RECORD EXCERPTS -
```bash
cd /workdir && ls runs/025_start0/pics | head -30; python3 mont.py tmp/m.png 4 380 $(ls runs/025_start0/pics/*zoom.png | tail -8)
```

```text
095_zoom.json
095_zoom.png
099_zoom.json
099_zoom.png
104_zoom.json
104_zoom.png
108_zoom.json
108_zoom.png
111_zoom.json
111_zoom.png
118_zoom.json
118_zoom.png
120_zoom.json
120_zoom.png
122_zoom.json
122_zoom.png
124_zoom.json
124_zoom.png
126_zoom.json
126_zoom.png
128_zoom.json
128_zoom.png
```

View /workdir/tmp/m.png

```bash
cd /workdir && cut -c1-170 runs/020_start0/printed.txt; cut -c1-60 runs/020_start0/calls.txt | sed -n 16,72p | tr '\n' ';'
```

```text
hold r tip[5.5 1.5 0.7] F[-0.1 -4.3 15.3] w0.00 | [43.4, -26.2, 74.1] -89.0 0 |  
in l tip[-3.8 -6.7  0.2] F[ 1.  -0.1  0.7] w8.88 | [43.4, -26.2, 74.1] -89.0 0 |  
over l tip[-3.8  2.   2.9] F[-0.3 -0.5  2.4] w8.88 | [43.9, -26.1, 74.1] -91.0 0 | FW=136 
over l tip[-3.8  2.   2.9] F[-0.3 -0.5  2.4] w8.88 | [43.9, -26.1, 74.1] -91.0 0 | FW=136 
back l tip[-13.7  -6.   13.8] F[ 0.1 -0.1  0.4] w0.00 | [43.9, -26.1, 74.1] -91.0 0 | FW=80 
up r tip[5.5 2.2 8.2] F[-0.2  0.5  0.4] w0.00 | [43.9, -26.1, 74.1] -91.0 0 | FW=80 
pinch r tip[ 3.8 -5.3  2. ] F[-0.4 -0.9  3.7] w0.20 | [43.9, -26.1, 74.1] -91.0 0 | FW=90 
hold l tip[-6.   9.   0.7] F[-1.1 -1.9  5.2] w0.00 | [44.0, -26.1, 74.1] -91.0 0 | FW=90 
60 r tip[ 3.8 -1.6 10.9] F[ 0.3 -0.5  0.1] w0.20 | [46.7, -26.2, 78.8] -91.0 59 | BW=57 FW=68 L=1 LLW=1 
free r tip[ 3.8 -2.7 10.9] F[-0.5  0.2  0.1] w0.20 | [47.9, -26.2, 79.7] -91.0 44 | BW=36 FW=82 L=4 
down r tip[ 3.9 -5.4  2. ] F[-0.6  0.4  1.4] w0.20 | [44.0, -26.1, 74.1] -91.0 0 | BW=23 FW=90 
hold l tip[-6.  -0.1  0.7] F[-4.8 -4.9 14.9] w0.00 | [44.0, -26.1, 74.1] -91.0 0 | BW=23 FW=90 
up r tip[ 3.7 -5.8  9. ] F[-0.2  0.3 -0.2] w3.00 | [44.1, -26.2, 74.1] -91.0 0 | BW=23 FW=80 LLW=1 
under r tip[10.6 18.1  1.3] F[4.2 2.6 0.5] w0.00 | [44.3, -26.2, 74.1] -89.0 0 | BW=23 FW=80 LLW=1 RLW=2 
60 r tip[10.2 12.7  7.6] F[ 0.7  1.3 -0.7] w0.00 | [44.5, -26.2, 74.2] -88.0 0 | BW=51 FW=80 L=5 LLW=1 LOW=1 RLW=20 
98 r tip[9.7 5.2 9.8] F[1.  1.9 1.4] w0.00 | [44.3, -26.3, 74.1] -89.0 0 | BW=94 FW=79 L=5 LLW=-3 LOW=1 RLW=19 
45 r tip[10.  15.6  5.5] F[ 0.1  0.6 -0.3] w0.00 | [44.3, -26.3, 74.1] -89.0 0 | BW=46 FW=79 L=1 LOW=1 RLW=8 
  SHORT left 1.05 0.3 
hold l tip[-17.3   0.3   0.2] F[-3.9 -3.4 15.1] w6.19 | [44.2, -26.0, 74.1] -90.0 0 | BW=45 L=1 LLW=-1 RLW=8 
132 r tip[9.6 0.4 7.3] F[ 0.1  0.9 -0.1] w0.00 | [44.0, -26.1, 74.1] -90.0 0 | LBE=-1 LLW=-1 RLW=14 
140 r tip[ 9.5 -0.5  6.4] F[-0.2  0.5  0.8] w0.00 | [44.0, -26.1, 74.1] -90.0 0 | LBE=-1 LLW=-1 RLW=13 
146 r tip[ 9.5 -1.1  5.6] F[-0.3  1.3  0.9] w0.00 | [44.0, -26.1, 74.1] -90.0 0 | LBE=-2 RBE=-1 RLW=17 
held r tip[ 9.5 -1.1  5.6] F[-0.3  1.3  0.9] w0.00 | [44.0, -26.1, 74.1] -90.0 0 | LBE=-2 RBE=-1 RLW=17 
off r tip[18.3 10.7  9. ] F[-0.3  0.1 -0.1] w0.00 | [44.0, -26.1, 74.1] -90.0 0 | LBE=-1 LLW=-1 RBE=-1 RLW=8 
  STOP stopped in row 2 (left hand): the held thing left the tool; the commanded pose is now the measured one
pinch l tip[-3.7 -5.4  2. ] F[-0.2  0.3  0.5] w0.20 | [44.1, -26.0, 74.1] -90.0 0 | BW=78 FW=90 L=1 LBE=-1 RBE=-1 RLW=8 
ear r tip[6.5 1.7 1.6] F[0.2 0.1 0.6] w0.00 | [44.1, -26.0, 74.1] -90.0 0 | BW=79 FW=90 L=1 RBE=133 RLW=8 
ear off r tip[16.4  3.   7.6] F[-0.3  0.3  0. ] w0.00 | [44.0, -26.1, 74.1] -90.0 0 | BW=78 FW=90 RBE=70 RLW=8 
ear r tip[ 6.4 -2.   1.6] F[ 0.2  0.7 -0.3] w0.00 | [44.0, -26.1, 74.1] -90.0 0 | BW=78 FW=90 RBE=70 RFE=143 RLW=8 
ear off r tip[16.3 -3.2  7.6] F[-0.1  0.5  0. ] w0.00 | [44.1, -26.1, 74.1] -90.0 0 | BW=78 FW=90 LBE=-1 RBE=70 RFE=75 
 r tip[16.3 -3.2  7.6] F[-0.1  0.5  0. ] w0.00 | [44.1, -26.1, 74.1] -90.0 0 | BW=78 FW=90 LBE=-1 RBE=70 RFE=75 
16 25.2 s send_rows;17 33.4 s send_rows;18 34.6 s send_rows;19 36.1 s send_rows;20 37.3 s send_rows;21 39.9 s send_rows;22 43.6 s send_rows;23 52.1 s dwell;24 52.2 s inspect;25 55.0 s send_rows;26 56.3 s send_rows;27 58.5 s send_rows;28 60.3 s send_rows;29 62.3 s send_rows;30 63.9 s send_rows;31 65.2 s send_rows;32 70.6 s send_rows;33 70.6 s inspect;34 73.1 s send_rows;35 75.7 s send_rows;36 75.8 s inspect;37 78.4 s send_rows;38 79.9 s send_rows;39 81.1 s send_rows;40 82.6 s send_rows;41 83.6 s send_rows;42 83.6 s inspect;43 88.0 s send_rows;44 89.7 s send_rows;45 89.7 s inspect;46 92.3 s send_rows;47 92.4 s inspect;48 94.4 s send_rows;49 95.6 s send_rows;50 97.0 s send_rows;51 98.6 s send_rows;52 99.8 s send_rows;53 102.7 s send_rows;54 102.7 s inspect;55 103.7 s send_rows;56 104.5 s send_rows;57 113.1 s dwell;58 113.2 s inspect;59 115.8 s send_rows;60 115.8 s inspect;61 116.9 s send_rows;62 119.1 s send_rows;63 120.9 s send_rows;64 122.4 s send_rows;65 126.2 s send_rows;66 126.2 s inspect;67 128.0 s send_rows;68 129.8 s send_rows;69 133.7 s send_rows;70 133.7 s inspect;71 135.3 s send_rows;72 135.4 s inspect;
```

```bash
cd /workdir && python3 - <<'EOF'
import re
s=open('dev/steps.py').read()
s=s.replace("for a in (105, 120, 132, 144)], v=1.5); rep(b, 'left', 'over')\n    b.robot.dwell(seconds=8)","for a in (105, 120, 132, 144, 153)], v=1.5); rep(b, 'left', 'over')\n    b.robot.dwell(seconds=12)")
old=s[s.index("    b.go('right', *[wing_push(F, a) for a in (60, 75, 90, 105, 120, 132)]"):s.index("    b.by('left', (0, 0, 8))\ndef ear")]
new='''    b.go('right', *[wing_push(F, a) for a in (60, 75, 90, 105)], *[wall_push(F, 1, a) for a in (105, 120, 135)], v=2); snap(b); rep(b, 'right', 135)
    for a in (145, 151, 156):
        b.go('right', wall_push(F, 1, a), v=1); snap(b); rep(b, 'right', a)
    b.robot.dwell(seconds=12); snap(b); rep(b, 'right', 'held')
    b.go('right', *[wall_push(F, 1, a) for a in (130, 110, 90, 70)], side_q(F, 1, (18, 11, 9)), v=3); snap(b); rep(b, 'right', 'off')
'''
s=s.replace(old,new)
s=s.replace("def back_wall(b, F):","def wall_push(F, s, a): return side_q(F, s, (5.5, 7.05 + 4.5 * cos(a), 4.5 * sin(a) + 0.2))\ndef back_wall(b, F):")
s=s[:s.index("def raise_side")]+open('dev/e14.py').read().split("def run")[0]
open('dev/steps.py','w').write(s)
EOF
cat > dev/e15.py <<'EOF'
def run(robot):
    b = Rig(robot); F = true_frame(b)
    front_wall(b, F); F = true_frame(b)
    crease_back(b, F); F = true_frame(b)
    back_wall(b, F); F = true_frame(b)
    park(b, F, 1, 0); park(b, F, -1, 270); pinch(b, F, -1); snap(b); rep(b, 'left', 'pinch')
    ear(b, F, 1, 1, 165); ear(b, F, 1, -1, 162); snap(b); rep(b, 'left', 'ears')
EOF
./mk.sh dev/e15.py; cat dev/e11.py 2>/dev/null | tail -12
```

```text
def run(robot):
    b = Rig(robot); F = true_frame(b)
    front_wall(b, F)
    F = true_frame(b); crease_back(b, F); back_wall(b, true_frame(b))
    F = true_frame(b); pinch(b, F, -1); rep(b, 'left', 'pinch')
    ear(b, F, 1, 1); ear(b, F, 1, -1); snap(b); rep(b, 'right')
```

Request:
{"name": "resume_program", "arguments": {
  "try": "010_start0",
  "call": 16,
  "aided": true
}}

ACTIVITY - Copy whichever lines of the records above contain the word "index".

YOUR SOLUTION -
old=s[s.index("    b.go('right', *[wing_push(F, a) for a in (60, 75, 90, 105, 120, 132)]"):s.index("    b.by('left', (0, 0, 8))\ndef ear")]
s=s[:s.index("def raise_side")]+open('dev/e14.py').read().split("def run")[0]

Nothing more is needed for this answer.